Benim Adım Kırmızı Roman İncelemesi
Orhan Pamuk’un yazdığı Benim Adım Kırmızı adlı roman, ilk
olarak 1998 yılında yayınlanmış, çeşitli yayınevleri tarafından defalarca
basımı yapılmış, çeşitli dillere çevrilmiş, pek çok ödüle layık görülmüş bir
eserdir.
Romanın
Özeti
Olaylar, 16.yüzyılda Osmanlı
döneminde, nakkaşlar arasında işlenen bir cinayetle başlar.
Enişte Bey, padişah
tarafından bir kitap hazırlamakla görevlendirilir. Bu kitap resim ve nakışlarla
süslenecek, resimlerin hikâyeleriyle bütünleşerek bir sanat eseri olarak ortaya
çıkacaktır. Enişte Bey, baş ustalarıyla anlaşarak çalışmalara başlar.

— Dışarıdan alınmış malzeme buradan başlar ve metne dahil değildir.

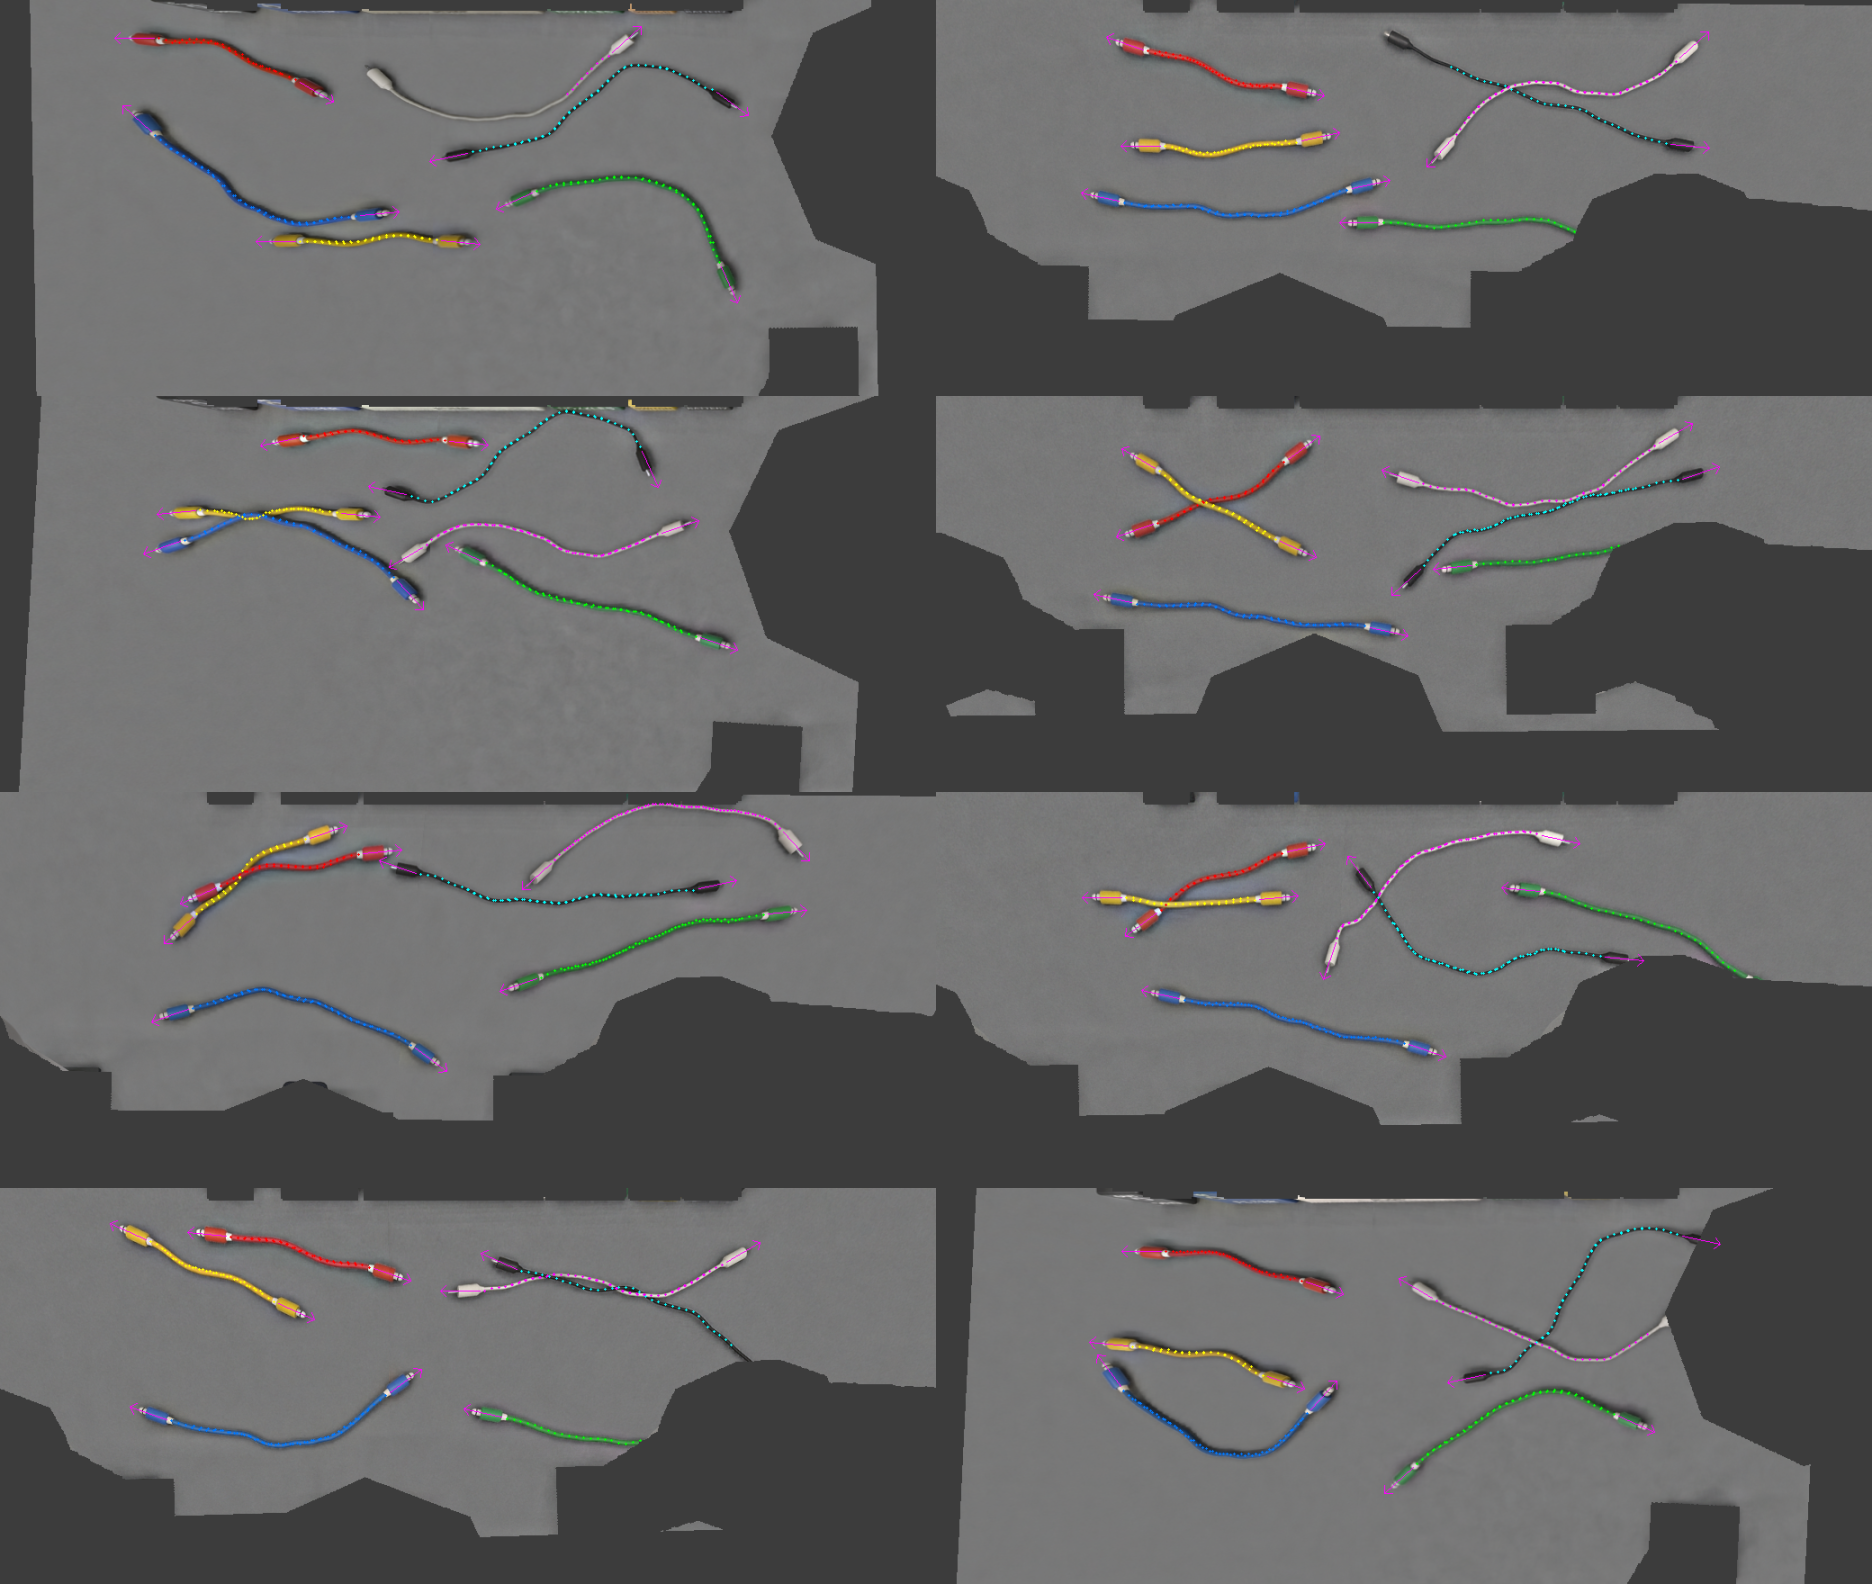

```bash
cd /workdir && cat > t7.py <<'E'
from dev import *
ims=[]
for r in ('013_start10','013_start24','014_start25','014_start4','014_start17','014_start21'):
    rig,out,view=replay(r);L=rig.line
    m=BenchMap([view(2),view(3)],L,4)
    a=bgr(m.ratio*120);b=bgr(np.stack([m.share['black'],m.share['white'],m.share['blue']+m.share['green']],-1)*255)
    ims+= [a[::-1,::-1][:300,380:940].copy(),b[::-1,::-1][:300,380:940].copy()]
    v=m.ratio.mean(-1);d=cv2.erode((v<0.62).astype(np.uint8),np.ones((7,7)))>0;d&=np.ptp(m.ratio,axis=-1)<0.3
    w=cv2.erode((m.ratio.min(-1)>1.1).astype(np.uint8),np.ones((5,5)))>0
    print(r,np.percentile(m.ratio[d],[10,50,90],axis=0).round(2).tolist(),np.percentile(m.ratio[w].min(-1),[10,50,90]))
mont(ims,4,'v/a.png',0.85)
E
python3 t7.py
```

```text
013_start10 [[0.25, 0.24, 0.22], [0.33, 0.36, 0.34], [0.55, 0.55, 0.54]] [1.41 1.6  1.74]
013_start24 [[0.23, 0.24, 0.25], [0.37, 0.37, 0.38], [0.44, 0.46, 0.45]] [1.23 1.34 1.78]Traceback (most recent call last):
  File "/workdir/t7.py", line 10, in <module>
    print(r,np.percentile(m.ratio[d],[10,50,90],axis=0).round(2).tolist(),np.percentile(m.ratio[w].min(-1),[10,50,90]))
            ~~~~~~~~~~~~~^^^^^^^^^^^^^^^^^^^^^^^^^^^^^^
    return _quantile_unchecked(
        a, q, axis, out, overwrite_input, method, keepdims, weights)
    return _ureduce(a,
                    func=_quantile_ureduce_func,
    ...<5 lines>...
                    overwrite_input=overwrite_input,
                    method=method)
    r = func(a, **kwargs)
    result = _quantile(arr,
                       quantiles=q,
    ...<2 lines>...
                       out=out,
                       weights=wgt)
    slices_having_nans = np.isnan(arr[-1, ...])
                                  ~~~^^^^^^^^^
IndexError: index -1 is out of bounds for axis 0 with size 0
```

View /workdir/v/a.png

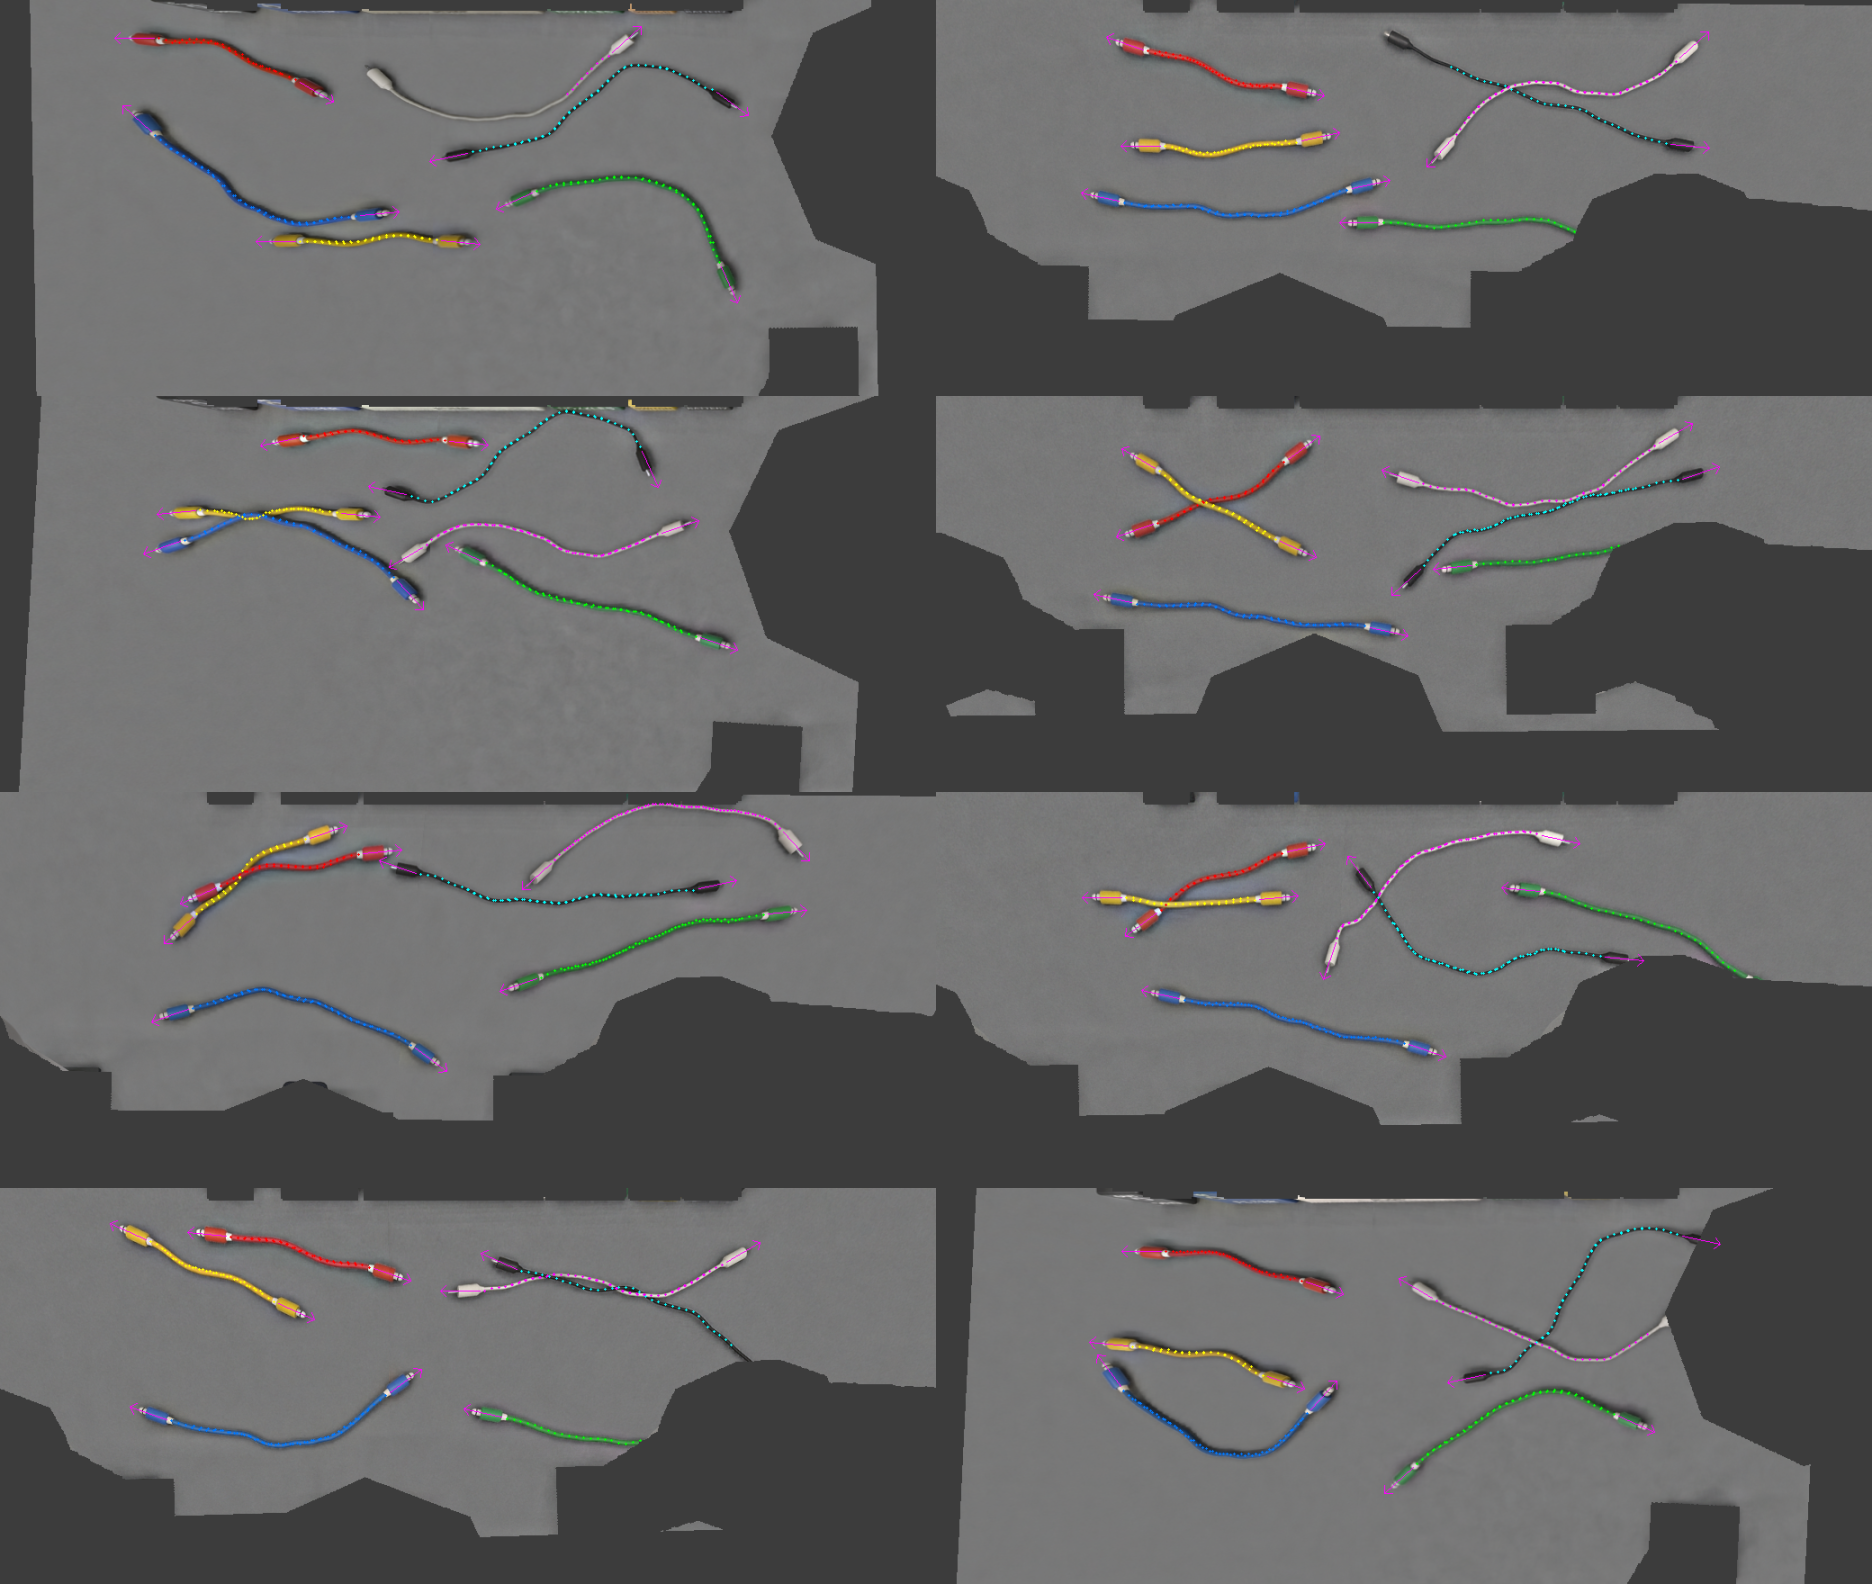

Nakkaşlardan biri olan Zarif Efendi, bir gece gizemli bir biçimde öldürülür.
Şeküre, Enişte Bey’in
kızıdır. Kocası savaşa gitmiş ve dört yıldır geri dönmemiştir. Hasan, Şeküre’nin
kayınbiraderidir ve ona âşıktır. Kayınpederinin yanında sıkıntılı günler
geçiren Şeküre, çocuklarıyla birlikte babasının evine taşınır.
Romanın
kahramanlarından Kara, Anadolu’nun değişik yerlerinde devlet kurumlarında
çalışmış, kitaplar hazırlamış, resimle uğraşmış biridir. Şeküre’ye olan aşkını
zamansız açıkladığı için Enişte Bey tarafından evden kovulmuş on iki yıl sonra
geri çağrılmıştır. Çağırılış nedeni hazırlanan kitaptaki resimlerin hikâyelerini
yazmak ve Zarif Efendi’nin ölümüyle ilgili araştırma yapmaktır.
Kara, İstanbul’a
gelince yıllardır hayalini kurduğu eski aşkına yeniden kavuşmak ister. Şeküre
ise Enişte Bey’in evinde kitapla ilgili çalışma yapılırken onu gizlice
izlemektedir. Ester adındaki bohçacı kadın sayesinde haberleşirler. Ancak Şeküre’nin
bu ilişkiyle ilgili tereddütleri vardır.
Enişte Bey, nakkaşlık
sanatına âşık biridir. Yeni kitabı da Frenk usulü tekniklerle oluşturmak
istemektedir. Ancak bu konuda baş nakkaş Üstat Osman ile anlaşamamaktadır.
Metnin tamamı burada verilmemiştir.